RUSELLAE
Tuscany, Italy.
About 9 km inland and N of Grosseto, one of the twelve cities of the
Etruscan federation. Its position controlled the valley
of the Ombrone at the mouth of which was probably the
city's harbor. The site was perhaps sparsely occupied
during the Villanovan period, but the first urban center
dates to the 7th and 8th c. B.C. A second period, to
which the oldest sections of the circuit walls belong, begins in the 6th c. and continues until the 4th c., probably until the Roman conquest.
Ancient sources make mention of it for the first time
when, along with Chiusi, Arezzo, Volterra, and VetuIonia, it promised help to Rome against Tarquinius
Priscus (Dion. Hal. 3.51). Later, it appears to have
become part of various Etruscan alliances against Rome
and because of that was defeated in 298 and, after a long
siege, captured in 294 B.C. (
Livy 10.4, 37.3). Evidently
it was quickly rebuilt, for in 205 it was able to furnish
grain and wood for Scipio's fleet (
Livy 28.45.14). The
inhabitants were inscribed in the tribus Scaptia. From
inscriptions and from Pliny's list, it is known that it
became a colonia, but the date is not known. (Plin.
HN
3.51; Ptol. 3.1.43;
CIL XI, 2618). It had a period of
prosperity and new public buildings in the Julio-Claudian period. It continued to thrive into the 4th c. A.D.,
but in the 5th c. it appeared half-abandoned (Rut. Namat.

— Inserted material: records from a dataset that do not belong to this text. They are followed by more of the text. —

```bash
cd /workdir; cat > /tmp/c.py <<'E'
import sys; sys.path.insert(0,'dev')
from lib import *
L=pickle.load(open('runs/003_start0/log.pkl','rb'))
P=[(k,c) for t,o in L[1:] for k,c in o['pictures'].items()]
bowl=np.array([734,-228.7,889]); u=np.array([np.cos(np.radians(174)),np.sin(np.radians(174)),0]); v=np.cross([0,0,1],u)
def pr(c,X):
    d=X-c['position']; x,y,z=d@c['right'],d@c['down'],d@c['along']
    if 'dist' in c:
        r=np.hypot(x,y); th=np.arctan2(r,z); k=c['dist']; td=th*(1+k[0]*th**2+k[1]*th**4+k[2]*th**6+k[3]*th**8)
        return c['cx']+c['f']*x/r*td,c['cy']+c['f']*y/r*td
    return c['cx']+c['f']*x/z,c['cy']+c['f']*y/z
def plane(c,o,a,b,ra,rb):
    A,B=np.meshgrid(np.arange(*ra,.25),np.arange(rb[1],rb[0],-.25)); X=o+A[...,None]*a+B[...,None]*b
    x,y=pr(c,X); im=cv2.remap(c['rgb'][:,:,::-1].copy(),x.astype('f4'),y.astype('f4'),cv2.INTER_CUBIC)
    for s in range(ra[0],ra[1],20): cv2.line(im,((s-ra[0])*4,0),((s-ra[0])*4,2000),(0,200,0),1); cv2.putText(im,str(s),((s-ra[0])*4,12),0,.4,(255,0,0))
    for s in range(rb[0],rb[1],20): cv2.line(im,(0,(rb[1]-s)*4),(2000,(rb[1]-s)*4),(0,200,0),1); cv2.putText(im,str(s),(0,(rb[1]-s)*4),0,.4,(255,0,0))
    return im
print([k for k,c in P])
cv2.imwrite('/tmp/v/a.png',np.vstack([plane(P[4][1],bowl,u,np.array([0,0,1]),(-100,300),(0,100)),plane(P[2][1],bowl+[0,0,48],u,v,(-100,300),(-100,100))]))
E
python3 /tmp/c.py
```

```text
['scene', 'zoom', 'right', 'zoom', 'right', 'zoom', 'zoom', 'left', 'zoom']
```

1.220). Later notices refer more often to the county
(or district) of Roselle, which belonged to the Aldobrandeschi and later to Siena, than to the ancient city. It
was the seat of a bishop, mentioned in 499 and on the
occasion of the synods of 649 and 680.
The city occupies the summit of a small hill formed
by two projections that enclose a central valley. Here
the forum stood in the Roman period and, in the Etruscan period, the center of the city. Almost the entire
circuit of the city walls (ca. 3 km) is preserved, in some
places more than 7 m high. In the N and NE sections
are undressed polygonal blocks. Elsewhere squared or
roughhewn polygonal blocks, with various refacings, date
to the Hellenistic and Roman periods. Remains of mudbrick structures of the 7th c. B.C—perhaps from an
older circuit wall or from a terrace wall—have been
noted beneath a section of the 6th c. walls. There are
no towers; of the five gates, only the N gate has been
excavated.
Excavations have brought to light some buildings of
the 8th and 7th c., constructed simply of mudbrick with
pavements of beaten earth. One of these buildings, surrounded by a large rectangular enclosure, is perhaps, to
judge from its site and careful workmanship, a public
building with a tholos inscribed in a square structure
which buttresses at the corners the spring of a domical
covering. Other square rooms are preserved almost to the
impost of the roof. The 6th c. city, its houses with plinths
of stone and with the side walls of mudbrick, spread into
the valley and onto the two elevations. A district of potters on the SE hill dates to this period. The Hellenistic
city, whose large central square was supported by wide
terracing along the W end of the valley, in several areas
crowds right up to the circuit wall with its houses and
artisan shops. The Roman colony appears to have been
more restricted, even after the reconstructions of the
beginning of the Empire. Among these were the paved
square of the forum, the basilica, the office of the Augustales decorated with statues of the Julio-Claudian
emperors, and the small amphitheater set on the summit
of the N hill. From the early Middle Ages only the remains of a church and various tomb groupings are extant; after that, the area was completely abandoned.
The objects discovered in the city and in the cemeteries
that surround it, excavated for the most part during the
last century, are kept in the museums at Grosseto and
at Florence.
BIBLIOGRAPHY
G. Micali,
Antichi Popoli d'Italia
(1832)
M; G. Dennis,
Cities and Cemeteries of Etruria,
II (1883); R. Bianchi Bandinelli, “Roselle,”
Atene e
Roma 6 (1925); D. Levi in
Boll. Soc. Stor. Maremmana
3 (1926); C. Laviosa in
StEtr 27 (1959) see also vols.
28, 29, 31, 33, 37, 39
MPI; Naumann-Hiller,
RömMitt
66 (1959)
MPI see also vols. 69, 70; L. Banti,
Il mondo
degli Etruschi (1960); P. Bocci in
StEtr 31 (1963) see
also vols. 33, 39
PI;
EAA 6 (1965) s.v. Roselle, with complete bibliography.